Like a moth to a flame, I’m continually drawn to one pool on the River Wandle. In the clear water I always see trout, and I (nearly) always fail to catch one with a fly.

This evening was no different. The water had a little grey tinge after the much needed recent rain, but plenty of wild brown trout were in residence. They were joined by a sizeable goldfish, swimming in circles (any upstream movement is barred by man-made barriers). A small female mallard dived to the weed growing on the sill. A large heron swooped downstream.

I have a theory as to why these fish are so hard to tempt. This pool is a popular spot for bait-fishermen – even out of season – so the fish are stuffed with groundbait. Additionally, the clear waters allow the fish a good inspection of the fly.
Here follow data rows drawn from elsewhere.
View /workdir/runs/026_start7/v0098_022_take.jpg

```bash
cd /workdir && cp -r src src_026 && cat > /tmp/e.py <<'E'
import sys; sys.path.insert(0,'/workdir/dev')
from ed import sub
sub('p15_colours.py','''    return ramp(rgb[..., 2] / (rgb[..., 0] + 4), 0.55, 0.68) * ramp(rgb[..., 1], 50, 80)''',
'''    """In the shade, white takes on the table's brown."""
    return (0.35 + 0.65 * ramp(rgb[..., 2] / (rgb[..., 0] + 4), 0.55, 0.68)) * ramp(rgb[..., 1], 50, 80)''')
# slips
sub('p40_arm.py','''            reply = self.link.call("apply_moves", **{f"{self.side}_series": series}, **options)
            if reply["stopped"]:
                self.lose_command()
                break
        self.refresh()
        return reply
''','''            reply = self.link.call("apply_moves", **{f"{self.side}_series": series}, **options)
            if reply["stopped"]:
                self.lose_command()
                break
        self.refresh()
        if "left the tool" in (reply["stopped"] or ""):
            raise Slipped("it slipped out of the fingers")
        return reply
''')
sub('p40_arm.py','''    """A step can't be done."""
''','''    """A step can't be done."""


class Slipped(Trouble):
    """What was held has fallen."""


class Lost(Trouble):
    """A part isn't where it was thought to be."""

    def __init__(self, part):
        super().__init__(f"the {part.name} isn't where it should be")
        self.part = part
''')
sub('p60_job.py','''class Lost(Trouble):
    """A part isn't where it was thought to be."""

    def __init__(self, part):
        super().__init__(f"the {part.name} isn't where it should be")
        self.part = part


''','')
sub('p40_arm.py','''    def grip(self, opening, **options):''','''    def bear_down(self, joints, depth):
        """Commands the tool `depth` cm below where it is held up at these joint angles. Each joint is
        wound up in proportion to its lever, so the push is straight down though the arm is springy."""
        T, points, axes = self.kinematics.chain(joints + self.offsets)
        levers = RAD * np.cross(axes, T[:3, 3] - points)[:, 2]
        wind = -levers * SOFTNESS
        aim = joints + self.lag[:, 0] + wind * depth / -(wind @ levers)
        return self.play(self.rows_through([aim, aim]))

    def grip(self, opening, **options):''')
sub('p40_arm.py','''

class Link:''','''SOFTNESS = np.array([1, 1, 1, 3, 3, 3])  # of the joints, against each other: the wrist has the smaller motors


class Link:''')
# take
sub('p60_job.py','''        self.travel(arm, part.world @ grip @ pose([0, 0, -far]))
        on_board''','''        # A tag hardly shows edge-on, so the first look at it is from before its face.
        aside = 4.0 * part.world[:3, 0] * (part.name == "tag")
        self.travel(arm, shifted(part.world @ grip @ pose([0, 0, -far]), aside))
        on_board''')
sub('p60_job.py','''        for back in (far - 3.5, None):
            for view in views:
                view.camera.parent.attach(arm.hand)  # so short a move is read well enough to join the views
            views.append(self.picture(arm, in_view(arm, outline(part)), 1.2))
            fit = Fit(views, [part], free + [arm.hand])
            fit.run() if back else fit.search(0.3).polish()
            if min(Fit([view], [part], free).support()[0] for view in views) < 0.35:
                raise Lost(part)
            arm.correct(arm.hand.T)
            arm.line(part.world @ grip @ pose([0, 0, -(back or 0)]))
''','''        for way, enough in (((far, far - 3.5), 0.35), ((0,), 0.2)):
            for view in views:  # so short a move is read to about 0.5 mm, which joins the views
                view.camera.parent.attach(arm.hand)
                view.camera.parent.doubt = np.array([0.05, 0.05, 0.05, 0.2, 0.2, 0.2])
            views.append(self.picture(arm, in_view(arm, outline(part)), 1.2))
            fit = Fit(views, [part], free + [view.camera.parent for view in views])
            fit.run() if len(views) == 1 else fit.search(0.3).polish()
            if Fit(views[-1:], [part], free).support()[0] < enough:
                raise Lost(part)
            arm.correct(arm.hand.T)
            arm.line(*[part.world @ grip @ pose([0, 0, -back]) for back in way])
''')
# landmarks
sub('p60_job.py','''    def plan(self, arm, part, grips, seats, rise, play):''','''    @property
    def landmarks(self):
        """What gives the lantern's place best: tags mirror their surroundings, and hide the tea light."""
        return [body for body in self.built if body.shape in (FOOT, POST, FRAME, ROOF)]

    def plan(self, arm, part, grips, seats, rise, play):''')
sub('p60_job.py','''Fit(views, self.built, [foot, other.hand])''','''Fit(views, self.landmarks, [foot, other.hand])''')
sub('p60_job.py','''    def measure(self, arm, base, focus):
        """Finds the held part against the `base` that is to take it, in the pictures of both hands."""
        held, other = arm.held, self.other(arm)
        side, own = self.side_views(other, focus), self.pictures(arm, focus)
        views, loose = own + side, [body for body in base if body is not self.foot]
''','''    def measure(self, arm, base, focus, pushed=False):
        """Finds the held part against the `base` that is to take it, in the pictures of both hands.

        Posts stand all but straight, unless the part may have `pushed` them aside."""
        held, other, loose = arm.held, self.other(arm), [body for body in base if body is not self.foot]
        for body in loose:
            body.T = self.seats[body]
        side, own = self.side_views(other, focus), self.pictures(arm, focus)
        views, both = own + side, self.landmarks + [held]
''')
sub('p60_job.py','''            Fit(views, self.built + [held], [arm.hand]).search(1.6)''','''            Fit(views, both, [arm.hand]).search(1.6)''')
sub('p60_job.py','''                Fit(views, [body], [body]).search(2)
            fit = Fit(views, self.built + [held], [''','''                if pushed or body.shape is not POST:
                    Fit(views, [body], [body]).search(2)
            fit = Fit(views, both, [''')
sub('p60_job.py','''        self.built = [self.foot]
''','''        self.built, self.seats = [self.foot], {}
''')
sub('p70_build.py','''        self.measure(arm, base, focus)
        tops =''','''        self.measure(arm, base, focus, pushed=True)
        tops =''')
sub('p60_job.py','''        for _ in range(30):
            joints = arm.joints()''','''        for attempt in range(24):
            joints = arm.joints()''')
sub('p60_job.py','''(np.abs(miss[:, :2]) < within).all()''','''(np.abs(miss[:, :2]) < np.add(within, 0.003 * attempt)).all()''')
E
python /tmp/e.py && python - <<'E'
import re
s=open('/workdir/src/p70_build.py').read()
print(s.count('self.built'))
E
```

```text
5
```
I selected my new 6′ 2-weight rod and tried a selection of nymphs. I found the lightweight rod worked well with flies of size 14 or less, but I could roll-cast with just about any size of fly. A number of fish would take a little interest in my offering, but not enough to commit. Switching to a gold ribbed hare’s ear prompted a couple of takes, for a while, but none I could convert.

It is well known that the trout of the Wandle love white bread so I’ve bought a few dry flies which imitate a floating crust. These were similarly ignored by the fish, but attracted the attention of the mallard. I am thankful that I opted for the barbless version. Keeping on the dry fly, I persisted with the duo method – tying a nymph a few feet under the dry – but nothing worked for me today. Really, I should have moved onto another section of the river, but the sight of fish so temptingly close is mesmerising.

Passers by inquired if it was the goldfish I was trying to catch. By the end of the evening, I was tired of replying – just slightly sarcastically – “it isn’t goldfish season”. They all charitably wished me luck regardless.

With the light fading, I left the river to the heron.